20 things I love about living in Burbank, CA

We have a lot of friends and colleagues that are considering a move. 

Instead of droning on about how difficult the move was for my family,  I decided to make a list of 20 things that making living here in Burbank absolutely awesome. We are very grateful for this community and the friends that have made us feel so welcomed. (I reserve the right to bitch in later posts, however.)

I hope that local friends will add their own things they love in the comments.

1. The weather. It’s mid November and since the winds are coming through tomorrow, it’s going to be in the 80s tomorrow. Well, it will be in the 60s when the kids leave for school, the 80s when I pick up the boys around 3, and in the 40s late at night. We go to the beach on New Year’s Day. We haven’t pulled out the winter clothes for two years.

Roses in November. 

Swimming outside 9 months out of the year -- 12 if you're my kids!

Beach cave exploration.

 
The one time it's rained in the past six months.

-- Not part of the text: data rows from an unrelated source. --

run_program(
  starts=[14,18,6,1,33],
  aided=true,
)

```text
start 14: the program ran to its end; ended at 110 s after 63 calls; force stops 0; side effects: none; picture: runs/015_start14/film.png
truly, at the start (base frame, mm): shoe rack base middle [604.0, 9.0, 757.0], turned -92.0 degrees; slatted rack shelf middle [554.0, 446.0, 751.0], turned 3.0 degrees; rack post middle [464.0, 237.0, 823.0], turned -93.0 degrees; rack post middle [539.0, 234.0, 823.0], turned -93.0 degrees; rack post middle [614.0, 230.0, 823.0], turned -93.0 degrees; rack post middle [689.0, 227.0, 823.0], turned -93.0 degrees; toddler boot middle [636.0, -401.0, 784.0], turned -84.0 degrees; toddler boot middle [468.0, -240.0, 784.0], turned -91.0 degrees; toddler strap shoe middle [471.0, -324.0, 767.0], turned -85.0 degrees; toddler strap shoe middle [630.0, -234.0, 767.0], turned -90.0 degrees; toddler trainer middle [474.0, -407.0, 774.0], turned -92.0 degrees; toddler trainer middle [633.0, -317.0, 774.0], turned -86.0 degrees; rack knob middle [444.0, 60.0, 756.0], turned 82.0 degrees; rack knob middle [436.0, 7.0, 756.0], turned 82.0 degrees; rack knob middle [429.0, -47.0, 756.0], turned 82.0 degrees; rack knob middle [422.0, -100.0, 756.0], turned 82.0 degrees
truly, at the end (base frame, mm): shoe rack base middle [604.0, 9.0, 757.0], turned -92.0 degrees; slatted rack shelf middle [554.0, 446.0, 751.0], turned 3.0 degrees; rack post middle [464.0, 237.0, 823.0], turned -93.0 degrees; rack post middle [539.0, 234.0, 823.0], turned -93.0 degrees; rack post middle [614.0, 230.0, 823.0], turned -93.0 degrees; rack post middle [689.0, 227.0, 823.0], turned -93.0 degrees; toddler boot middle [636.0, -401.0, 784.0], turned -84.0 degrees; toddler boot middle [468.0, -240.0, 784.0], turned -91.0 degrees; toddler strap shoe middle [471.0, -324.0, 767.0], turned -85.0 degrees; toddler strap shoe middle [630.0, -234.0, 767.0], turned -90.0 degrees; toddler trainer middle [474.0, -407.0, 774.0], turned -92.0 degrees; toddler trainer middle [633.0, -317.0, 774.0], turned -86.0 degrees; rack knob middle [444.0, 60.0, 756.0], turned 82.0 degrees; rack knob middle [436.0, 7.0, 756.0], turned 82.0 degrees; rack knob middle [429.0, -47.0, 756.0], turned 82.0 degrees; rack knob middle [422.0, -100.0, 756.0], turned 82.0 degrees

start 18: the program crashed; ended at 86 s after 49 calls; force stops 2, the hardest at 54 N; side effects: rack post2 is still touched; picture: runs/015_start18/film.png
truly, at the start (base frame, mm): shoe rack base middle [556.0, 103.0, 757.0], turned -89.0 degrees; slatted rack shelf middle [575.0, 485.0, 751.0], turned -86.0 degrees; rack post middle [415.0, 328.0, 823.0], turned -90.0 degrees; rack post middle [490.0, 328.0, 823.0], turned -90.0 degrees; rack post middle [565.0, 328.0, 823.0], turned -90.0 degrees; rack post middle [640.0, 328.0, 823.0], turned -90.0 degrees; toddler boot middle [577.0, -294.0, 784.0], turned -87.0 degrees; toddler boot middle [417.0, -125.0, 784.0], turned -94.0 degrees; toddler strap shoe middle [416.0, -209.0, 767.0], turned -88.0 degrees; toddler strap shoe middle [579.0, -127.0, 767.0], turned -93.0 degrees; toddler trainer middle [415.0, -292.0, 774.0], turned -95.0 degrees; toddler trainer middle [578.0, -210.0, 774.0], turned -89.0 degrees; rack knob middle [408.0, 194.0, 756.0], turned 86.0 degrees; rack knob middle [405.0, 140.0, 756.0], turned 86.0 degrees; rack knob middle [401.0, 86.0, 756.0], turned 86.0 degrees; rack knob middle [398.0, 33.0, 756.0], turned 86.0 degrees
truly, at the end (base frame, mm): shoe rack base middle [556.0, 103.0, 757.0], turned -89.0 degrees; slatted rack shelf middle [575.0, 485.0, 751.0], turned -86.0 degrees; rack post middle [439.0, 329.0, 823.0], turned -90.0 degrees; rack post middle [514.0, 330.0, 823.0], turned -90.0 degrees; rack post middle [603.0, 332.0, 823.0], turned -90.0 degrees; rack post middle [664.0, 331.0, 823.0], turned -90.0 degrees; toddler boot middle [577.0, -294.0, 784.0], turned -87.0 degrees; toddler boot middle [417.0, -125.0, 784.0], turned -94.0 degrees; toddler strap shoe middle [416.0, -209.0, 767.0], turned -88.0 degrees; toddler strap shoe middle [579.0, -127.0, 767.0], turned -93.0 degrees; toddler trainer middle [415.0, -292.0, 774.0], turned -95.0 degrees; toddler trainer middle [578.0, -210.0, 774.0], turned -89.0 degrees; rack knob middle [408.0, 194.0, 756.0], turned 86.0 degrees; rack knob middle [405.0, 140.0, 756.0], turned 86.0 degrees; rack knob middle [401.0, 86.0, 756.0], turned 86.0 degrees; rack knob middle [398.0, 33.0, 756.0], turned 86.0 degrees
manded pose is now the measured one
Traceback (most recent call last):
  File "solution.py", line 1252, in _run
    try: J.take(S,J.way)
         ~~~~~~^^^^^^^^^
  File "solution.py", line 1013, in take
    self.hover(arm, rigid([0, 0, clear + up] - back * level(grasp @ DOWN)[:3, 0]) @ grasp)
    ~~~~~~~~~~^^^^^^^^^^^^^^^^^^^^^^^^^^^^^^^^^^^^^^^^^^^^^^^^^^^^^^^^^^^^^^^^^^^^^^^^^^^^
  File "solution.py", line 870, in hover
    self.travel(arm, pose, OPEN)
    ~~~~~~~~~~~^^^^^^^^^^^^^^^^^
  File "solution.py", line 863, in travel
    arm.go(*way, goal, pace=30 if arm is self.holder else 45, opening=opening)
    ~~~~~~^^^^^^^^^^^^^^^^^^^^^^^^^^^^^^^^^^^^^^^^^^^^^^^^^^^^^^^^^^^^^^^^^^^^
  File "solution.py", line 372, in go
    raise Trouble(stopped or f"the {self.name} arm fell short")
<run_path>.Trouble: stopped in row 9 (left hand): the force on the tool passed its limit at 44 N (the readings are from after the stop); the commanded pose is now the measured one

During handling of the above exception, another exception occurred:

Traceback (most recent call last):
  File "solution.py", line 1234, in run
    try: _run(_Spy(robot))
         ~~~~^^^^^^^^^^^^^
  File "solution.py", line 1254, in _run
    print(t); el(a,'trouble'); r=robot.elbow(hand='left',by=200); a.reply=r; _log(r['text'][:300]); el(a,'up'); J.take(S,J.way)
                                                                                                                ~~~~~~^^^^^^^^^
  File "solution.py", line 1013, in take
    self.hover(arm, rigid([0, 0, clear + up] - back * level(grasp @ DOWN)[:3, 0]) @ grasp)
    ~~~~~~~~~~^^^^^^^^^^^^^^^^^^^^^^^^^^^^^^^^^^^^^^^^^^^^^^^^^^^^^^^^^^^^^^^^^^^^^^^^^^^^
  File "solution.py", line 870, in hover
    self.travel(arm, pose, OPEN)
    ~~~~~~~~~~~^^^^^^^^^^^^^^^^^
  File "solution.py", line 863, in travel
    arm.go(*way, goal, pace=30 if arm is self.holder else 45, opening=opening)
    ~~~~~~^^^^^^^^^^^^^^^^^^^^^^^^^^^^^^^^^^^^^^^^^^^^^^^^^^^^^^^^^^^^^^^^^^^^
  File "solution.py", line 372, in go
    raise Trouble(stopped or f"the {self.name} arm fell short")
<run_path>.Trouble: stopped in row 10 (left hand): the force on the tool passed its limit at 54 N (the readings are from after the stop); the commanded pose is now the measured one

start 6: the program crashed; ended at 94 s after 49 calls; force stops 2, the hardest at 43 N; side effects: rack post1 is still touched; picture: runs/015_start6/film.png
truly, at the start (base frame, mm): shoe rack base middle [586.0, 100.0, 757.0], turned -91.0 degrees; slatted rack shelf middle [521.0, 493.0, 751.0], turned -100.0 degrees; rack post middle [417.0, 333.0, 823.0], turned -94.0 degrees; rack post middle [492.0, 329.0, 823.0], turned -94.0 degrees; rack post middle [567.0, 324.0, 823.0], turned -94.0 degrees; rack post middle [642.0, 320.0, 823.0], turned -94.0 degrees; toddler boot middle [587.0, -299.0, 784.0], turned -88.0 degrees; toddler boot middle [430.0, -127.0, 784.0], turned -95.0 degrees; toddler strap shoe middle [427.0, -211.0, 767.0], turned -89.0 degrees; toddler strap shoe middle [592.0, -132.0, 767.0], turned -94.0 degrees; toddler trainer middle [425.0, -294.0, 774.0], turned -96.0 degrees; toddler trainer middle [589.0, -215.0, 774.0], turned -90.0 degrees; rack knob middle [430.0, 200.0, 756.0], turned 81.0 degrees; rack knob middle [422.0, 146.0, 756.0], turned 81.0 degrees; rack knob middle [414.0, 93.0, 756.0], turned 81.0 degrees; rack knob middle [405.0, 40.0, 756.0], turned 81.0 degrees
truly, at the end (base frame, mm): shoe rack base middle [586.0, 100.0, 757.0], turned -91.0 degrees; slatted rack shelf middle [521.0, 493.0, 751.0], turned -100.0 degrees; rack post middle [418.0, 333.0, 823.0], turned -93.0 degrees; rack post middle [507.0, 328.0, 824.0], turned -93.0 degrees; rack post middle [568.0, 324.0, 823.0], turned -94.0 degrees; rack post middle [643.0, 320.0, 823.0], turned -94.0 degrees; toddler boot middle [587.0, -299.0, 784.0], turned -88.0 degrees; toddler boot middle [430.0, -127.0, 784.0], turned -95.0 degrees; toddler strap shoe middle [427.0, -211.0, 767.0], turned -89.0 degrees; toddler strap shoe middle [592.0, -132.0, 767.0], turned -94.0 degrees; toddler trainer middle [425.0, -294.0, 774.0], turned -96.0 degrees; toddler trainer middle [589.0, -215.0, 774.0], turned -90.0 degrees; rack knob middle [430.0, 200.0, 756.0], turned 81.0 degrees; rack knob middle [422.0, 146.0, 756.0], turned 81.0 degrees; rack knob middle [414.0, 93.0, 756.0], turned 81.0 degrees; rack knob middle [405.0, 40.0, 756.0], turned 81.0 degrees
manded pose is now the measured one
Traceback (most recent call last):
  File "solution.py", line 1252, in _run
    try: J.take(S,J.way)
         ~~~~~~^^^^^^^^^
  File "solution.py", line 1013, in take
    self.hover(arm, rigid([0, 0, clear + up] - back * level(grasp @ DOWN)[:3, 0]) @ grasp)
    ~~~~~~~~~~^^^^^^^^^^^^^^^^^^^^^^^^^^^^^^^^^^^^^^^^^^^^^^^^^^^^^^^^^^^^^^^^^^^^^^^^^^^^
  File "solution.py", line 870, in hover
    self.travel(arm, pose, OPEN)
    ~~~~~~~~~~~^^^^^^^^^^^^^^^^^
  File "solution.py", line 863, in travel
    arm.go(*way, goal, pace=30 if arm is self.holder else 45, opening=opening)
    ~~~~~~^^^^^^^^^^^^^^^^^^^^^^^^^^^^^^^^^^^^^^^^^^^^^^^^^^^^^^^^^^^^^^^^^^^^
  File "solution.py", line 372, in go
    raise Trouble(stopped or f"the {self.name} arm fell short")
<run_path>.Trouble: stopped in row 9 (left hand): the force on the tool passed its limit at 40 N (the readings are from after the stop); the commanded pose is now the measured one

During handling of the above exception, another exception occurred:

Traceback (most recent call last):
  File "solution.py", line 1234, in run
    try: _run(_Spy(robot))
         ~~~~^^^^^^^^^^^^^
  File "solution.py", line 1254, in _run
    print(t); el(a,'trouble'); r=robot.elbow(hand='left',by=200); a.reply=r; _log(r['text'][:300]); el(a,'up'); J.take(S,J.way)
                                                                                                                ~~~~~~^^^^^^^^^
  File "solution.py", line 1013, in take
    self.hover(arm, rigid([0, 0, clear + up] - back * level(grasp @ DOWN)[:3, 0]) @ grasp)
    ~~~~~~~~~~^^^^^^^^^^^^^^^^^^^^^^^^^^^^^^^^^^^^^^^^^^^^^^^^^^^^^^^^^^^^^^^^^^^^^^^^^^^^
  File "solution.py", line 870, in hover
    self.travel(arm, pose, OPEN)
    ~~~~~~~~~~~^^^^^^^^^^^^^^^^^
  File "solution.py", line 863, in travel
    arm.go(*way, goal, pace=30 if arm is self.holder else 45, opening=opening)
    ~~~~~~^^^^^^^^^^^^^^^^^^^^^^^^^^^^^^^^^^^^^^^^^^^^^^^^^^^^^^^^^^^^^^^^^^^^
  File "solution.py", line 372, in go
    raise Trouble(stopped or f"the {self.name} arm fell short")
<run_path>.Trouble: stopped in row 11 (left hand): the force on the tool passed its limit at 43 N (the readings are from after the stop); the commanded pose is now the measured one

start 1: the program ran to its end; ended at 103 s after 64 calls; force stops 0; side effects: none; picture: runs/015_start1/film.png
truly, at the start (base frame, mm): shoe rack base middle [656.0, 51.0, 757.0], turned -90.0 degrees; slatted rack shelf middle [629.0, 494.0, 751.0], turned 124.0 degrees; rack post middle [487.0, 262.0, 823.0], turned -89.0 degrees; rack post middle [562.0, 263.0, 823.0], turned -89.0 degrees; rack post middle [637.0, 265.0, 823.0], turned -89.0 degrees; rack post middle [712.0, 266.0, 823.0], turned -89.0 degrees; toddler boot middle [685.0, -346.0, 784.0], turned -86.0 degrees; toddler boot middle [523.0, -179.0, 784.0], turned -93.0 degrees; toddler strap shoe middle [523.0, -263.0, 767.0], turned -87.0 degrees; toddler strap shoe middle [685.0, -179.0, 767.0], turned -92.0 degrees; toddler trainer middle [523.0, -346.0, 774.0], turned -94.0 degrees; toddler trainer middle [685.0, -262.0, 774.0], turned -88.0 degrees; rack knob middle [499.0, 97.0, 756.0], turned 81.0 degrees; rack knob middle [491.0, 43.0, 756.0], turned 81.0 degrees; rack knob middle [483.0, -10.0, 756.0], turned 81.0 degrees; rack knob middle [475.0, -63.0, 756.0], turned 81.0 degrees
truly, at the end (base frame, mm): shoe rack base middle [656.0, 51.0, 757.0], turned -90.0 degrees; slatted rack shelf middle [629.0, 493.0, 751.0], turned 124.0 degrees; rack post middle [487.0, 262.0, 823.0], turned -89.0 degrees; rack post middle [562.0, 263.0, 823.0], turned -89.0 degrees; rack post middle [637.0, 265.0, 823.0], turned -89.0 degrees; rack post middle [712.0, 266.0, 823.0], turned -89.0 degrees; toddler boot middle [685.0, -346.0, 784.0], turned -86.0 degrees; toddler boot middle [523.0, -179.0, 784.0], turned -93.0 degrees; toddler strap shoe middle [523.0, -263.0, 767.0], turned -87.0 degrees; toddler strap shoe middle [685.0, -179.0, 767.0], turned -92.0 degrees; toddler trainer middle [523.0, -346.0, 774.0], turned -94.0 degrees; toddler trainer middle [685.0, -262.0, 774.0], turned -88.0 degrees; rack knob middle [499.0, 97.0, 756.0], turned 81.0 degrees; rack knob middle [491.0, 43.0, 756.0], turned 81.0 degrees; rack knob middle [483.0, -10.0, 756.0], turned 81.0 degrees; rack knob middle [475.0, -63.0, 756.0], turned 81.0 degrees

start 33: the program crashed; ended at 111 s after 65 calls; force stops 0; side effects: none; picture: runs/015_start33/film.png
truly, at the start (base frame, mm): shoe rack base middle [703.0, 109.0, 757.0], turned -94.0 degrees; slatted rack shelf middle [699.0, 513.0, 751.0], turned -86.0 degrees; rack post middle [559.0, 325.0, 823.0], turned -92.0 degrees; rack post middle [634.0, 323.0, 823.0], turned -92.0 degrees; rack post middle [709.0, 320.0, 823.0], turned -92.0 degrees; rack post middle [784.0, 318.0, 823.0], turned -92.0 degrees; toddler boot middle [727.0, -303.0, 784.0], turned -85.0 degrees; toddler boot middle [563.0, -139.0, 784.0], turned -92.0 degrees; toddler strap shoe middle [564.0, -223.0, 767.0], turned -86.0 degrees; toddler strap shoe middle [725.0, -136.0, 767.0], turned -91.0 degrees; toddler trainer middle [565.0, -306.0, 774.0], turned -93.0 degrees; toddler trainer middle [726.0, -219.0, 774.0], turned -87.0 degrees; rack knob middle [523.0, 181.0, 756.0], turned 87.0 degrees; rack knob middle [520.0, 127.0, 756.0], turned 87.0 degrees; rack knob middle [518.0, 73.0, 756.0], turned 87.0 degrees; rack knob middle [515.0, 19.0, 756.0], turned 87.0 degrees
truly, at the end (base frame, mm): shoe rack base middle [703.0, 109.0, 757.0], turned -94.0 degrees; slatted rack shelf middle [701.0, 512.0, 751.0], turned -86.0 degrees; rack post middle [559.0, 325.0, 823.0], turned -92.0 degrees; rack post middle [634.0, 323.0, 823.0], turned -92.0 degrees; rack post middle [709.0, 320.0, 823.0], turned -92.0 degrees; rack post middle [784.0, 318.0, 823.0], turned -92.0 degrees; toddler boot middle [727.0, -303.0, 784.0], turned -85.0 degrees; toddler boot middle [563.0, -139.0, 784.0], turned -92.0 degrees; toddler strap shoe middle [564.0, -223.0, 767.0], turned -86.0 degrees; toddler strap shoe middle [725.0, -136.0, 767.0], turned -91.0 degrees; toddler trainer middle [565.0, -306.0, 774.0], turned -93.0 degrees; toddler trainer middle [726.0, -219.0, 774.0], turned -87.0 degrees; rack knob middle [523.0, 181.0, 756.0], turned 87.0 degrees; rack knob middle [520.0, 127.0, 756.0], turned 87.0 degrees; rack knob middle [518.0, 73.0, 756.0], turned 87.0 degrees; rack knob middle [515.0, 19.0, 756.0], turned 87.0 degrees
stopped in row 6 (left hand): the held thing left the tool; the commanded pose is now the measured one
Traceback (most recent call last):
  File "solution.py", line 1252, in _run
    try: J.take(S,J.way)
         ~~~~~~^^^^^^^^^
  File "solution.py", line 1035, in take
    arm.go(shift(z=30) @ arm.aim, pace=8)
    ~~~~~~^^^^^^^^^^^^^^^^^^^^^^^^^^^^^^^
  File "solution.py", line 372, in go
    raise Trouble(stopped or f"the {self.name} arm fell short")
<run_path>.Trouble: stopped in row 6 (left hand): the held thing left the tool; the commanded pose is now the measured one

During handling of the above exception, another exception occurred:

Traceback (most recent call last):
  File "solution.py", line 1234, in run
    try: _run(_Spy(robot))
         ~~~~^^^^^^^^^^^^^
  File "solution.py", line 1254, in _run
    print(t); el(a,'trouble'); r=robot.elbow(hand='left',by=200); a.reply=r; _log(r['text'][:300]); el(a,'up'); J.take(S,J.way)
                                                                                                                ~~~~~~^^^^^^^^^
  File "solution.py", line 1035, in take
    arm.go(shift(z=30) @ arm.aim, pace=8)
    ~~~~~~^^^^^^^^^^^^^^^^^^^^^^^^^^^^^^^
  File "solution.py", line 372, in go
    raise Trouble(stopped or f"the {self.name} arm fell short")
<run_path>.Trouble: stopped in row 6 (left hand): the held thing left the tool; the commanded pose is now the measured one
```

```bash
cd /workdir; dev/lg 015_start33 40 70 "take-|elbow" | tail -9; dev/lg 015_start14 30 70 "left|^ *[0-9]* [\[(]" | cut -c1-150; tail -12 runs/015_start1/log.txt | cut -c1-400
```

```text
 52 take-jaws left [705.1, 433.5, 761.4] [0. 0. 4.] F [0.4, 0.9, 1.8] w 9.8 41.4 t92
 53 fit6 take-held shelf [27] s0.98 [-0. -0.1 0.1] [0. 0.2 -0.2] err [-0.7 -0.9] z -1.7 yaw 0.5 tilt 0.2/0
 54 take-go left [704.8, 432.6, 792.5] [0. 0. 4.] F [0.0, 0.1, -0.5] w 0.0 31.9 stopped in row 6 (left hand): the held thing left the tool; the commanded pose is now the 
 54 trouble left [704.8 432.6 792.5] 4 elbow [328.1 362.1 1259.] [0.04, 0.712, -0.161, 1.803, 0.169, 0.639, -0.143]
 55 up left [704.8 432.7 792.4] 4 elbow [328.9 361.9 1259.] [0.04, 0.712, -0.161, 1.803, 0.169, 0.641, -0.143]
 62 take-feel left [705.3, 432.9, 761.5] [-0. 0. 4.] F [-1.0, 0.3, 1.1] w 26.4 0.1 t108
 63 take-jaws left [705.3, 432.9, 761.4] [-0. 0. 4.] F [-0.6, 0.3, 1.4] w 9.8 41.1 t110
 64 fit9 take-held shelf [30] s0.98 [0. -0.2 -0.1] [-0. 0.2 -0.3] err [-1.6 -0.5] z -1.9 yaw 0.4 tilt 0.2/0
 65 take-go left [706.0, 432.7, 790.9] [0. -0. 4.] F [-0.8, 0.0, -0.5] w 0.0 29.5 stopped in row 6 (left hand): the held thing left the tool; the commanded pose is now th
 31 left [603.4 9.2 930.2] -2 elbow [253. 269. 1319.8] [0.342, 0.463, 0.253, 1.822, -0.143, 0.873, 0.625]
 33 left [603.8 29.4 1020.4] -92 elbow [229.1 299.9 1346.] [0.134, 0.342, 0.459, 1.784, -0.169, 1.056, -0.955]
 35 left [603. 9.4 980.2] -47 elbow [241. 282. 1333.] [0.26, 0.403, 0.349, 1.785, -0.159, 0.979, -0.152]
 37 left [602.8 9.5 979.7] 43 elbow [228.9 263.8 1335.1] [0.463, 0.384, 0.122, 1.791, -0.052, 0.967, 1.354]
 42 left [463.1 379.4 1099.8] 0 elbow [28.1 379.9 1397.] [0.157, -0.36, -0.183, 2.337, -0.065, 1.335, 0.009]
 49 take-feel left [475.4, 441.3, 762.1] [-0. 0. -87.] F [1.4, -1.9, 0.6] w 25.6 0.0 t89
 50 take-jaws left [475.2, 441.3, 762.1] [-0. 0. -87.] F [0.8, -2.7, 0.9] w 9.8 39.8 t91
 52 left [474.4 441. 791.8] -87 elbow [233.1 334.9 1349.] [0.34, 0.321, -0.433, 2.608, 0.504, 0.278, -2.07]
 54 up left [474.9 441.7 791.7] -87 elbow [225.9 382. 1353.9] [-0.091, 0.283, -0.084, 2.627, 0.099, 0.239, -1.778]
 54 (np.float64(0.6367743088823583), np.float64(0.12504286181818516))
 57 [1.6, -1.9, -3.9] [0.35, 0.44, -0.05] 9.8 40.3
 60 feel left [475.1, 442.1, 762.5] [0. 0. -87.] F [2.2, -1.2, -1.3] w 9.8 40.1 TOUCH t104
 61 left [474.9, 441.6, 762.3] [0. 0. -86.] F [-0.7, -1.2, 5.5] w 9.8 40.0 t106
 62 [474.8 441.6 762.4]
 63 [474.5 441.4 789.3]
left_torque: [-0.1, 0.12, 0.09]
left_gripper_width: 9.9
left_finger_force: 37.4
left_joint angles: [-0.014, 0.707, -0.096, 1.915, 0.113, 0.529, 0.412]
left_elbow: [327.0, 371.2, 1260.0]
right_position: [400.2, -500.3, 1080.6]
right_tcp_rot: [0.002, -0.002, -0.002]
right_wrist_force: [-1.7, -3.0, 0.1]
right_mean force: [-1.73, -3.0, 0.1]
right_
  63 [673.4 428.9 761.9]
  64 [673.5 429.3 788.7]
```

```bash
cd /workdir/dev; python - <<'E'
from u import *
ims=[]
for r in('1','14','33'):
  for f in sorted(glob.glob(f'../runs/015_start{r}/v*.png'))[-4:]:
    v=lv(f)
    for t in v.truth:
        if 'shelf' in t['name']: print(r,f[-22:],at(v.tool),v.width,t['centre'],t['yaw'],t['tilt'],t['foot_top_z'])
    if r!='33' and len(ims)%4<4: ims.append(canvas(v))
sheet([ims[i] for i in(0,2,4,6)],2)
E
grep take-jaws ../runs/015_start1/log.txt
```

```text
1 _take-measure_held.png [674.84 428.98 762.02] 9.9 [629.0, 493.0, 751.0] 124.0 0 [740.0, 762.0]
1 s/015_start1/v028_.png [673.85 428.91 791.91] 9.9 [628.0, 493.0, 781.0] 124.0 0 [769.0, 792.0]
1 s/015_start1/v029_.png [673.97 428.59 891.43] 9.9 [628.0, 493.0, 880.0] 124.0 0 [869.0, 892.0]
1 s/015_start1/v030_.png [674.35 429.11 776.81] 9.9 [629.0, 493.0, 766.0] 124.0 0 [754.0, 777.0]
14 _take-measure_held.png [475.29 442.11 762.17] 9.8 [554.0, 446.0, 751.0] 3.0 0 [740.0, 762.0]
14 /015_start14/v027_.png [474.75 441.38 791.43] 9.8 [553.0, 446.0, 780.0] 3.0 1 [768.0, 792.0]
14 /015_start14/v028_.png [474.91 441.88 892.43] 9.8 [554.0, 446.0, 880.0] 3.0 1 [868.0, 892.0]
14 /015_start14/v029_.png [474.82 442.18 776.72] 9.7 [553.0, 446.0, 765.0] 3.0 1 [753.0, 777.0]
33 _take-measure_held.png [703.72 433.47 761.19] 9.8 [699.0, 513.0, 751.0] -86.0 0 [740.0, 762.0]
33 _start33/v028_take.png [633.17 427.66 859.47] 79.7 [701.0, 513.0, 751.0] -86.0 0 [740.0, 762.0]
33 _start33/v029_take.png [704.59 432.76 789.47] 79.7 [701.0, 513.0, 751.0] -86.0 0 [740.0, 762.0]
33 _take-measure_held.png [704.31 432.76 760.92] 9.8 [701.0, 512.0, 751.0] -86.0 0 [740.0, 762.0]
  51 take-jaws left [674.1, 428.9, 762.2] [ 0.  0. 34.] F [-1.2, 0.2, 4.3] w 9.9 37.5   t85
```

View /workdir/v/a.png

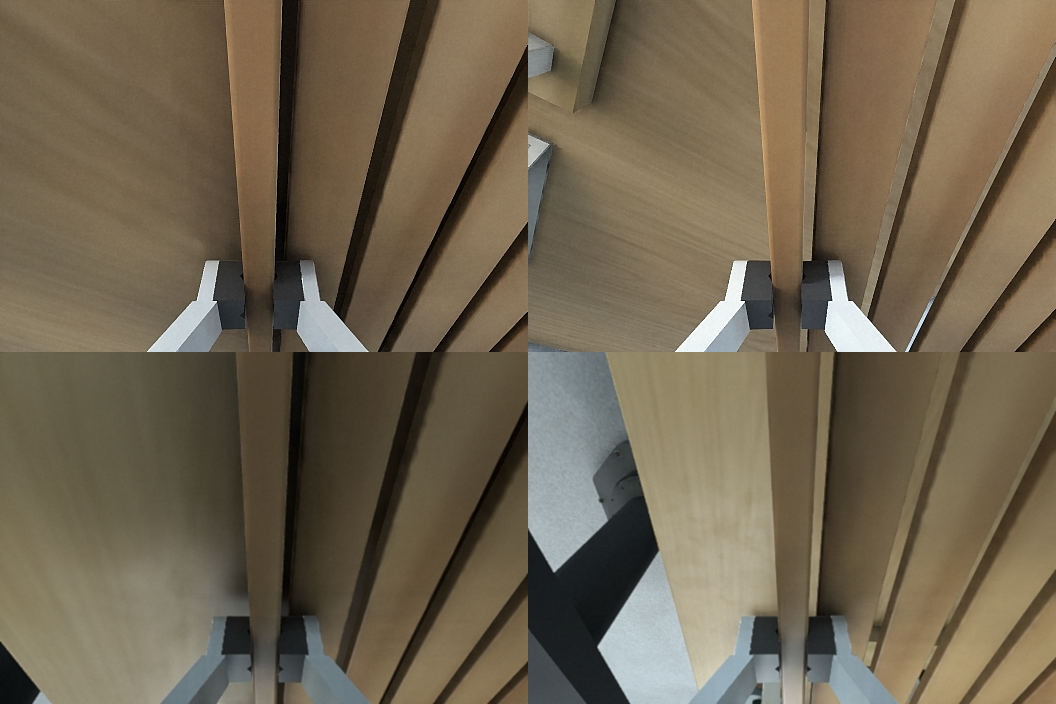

2. School. We were okay with our school in NJ, but once we moved out here, things shifted. One of my kids has “special needs.” Within the first two months of school, his teacher alerted us and the administration and that kid has 5+ hours of services a week. I always “joke” that we’d have to sue the SOMW district for years to get half the services my kid gets now. Except it’s not really that funny. Another one of my kids is a GATE kid (Gifted And Talented Education) and that kid is getting a lot of services as well — a field trip to the Reagan Center where you role play the Granada Conflict, plus a board game gathering that I started and run. Our former school district in NJ had no gifted and talented programs, even though the state mandates one.

Plus our teachers can MOVE. 


Arlo and his beloved resource room teacher.   

Halloween artwork!

  
The Goose's classroom, admiring their Halloween Scarecrow. Yes, that is 29 kids in one classroom (with one teacher) -- it's not all perfect.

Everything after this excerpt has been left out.